Relatively soon, the population of Martian meta-humanoids, now physically unable and unwilling to procreate with “enforced” humans, was thus different enough to be declared a new species, Homo martiensis. Shortly after this scientific announcement, they declared political and economic sovereignty, and rejected remote rule from Earth. For a brief and harrowing time, the worlds considered war, but after having seen the ravages of WWIII and WWIV on the Earth, witnessing what genetic and space warfare could do to society, ecology, the economy and the human spirit, few wanted this and great pains were taken to strike a deal diplomatically.
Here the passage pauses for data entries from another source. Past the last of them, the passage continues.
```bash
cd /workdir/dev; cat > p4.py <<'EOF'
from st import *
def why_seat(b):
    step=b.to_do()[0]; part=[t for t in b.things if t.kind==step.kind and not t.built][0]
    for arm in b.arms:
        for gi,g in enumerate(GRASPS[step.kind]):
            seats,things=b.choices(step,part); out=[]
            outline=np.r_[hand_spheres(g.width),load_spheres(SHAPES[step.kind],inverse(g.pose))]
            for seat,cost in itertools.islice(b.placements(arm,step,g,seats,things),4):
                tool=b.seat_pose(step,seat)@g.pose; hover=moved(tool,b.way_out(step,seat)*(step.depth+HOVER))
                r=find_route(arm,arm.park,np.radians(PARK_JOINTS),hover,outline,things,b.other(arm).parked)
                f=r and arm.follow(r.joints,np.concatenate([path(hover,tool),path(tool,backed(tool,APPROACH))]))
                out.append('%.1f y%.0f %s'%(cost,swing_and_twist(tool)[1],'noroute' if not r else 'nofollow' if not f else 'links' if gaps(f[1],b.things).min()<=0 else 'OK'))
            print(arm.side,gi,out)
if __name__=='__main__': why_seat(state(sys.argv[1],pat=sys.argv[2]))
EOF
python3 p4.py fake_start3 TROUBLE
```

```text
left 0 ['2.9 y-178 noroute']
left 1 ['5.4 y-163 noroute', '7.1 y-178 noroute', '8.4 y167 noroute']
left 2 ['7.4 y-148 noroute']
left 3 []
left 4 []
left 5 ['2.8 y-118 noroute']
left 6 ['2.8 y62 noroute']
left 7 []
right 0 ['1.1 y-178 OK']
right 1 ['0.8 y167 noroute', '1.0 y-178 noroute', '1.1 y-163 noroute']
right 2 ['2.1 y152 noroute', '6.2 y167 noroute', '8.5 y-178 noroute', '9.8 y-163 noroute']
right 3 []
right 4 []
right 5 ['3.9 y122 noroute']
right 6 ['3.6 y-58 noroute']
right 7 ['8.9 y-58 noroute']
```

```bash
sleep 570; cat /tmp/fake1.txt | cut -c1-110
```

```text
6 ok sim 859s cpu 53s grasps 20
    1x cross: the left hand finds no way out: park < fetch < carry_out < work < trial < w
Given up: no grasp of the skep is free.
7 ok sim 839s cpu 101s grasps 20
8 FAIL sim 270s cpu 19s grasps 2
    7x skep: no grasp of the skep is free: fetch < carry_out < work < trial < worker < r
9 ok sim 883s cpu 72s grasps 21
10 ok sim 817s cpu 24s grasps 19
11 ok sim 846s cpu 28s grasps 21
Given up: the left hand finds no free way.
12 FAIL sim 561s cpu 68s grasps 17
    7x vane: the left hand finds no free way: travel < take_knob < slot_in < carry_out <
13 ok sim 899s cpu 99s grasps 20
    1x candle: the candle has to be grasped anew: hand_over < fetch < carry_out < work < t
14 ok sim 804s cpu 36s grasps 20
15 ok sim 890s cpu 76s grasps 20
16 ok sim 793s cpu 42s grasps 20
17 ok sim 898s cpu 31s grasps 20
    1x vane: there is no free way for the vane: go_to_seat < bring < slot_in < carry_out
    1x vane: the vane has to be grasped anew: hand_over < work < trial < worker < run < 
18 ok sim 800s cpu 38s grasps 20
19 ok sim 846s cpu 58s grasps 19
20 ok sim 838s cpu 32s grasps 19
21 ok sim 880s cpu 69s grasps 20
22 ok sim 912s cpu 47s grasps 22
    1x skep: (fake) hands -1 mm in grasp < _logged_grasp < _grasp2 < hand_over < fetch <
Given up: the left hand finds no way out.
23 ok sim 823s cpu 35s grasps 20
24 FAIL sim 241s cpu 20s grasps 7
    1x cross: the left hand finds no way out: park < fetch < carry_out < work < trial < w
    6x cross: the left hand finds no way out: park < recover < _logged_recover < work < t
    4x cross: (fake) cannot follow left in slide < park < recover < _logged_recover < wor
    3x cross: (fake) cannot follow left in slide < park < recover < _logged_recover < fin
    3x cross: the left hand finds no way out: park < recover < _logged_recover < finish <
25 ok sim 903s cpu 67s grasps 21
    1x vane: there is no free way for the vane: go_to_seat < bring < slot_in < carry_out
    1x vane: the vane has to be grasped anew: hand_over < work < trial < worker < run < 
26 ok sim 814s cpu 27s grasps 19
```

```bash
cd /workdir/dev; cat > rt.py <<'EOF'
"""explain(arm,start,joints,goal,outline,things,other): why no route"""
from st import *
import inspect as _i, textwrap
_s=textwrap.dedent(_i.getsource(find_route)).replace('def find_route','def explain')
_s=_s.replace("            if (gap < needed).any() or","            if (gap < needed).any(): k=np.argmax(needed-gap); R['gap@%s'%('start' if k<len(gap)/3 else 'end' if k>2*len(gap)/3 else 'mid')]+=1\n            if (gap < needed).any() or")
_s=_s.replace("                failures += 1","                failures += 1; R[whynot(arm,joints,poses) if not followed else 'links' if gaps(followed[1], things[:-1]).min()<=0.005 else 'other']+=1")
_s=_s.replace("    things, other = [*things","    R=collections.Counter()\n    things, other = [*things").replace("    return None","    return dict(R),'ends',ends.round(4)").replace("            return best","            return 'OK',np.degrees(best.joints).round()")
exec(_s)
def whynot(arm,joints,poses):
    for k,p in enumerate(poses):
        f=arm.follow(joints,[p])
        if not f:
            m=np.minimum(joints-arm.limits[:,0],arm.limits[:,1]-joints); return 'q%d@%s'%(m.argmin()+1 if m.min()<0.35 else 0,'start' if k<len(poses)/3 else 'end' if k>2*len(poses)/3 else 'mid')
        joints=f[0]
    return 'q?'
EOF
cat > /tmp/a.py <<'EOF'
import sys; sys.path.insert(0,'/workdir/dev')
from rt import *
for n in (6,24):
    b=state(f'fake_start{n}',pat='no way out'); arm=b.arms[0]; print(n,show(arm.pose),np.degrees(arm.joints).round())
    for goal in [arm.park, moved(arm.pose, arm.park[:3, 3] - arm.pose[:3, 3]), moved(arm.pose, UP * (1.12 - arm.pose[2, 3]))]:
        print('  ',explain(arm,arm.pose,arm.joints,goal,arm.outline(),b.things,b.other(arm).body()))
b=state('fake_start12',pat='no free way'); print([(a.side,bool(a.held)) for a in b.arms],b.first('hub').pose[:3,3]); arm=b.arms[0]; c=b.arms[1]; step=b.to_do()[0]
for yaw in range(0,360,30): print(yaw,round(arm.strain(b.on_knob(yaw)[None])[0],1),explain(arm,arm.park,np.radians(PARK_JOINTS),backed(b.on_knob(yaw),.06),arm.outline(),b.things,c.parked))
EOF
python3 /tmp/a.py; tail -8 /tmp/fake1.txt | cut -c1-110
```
Though it took labor organization of Martian miners and moisture farmers threatening to cut production off to the few remaining “pure” colonists, as well as numerous social movements featuring seemingly endless liberation protests, Mars eventually got recognition of its freedom in a way that reminded many of Mohandas K. Gandhi in India, centuries before. Astrid and Talos, as well as their children and grandchildren, were leaders in this movement, and Astrid was nominated as the first president of the new Martian Federalist Republic in 2333, at the distinguished age of 165.

Astrid’s great-great-grandchildren grew up on a Martian surface still red, but instead of being barren it was lush with red-shifted vegetation adapted to lower light from Earth life, transformed at first by engineering and then further by the nature of its new planetary home. Somewhere along the line it was discovered that Mars was missing a satellite, of which the potato-shaped demi-moons that remained were remnants, the rest scattered through the asteroid belt eons ago. This was the smoking gun of the catastrophe that must have ruined the biosphere so long before, the issue was hotly debated and arrangements were made to correct the issue. The Martians sent fleets of probes that used plasma thrusters and electromagnetism to assemble a new and growing satellite from Phobos, Demos and thousands of pieces of the asteroid belt, shipped automatically back to a Martian orbit. The planet was beginning to have some active volcanism and plate tectonics again due to tidal forces, new changes to be sure but nothing that couldn’t be adapted to. Eventually and deliberately, ecotypes of Earth flora and fauna emerged or were introduced to this new world as rampant plant growth tamped down the dust storms and oxygen concentrations increased enough to live without domes or shelters. There was talk on the horizon about a colony on Ceres, now that the belt was clearing – of course, enforcers wouldn’t be involved.

Hundreds of years have passed. Martian oceans, liberated from the permafrost and polar caps by tidal heating and atmospheric warming, now teem with their own versions of everything from tiny crustaceans to kilometer-long filter-feeding behemoths. Giant flying fish glide for miles between patches of sea. Mountains running up to the coasts, rimmed as they are by burgundy kelp forests and dotted nearby with sailboats, feature unbelievably huge trees made possible by the low gravity, re-engineered genetically from Earth’s giant redwood to mimic nano-scanned fossil samples of petrified forests from the planet’s ancient past. Astrid’s Choice is the name of a red-and-purple-lichen-covered memorial statue of Astrid proposing to Talos at their graduation centuries before, in the center of one of these Martian Redwood stands of 1500-foot trees called Freedom Grove.